Kiln - lime, Curraduff, Co. Cork
Co. Cork |
Kilns
On the southern bank of the Glenlara River in Curraduff, a lime kiln sits built into the natural slope of the flood plain, its random-rubble wall still holding an earthen core behind it.
It is an unassuming structure, easy to pass without a second thought, yet it represents a piece of agricultural infrastructure that once shaped how land across Ireland was farmed.

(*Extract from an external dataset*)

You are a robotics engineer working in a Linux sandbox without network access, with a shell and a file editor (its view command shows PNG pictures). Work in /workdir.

Lime kilns were used to burn limestone at high temperatures, producing quicklime that farmers spread on acidic soils to improve fertility. This example was constructed with the slope doing much of the structural work, the hillside effectively acting as a retaining body for the kiln's back wall. The front elevation, facing north, stands roughly 3.5 metres high and 4.5 metres wide, with an arched recess cut into it measuring about 1.6 metres high and just over 2 metres wide, where the burnt lime would have been drawn out. At the rear, sloping slabs lead down to a stoking hole and an opening at the base, through which fuel was fed to maintain the fire. Behind the structure, a funnel, now heavily overgrown, marks where limestone and fuel were loaded in from above. The whole arrangement is typical of the draw kiln design, in which the charge of stone and fuel was fed in at the top and the finished lime extracted from below in a more or less continuous process.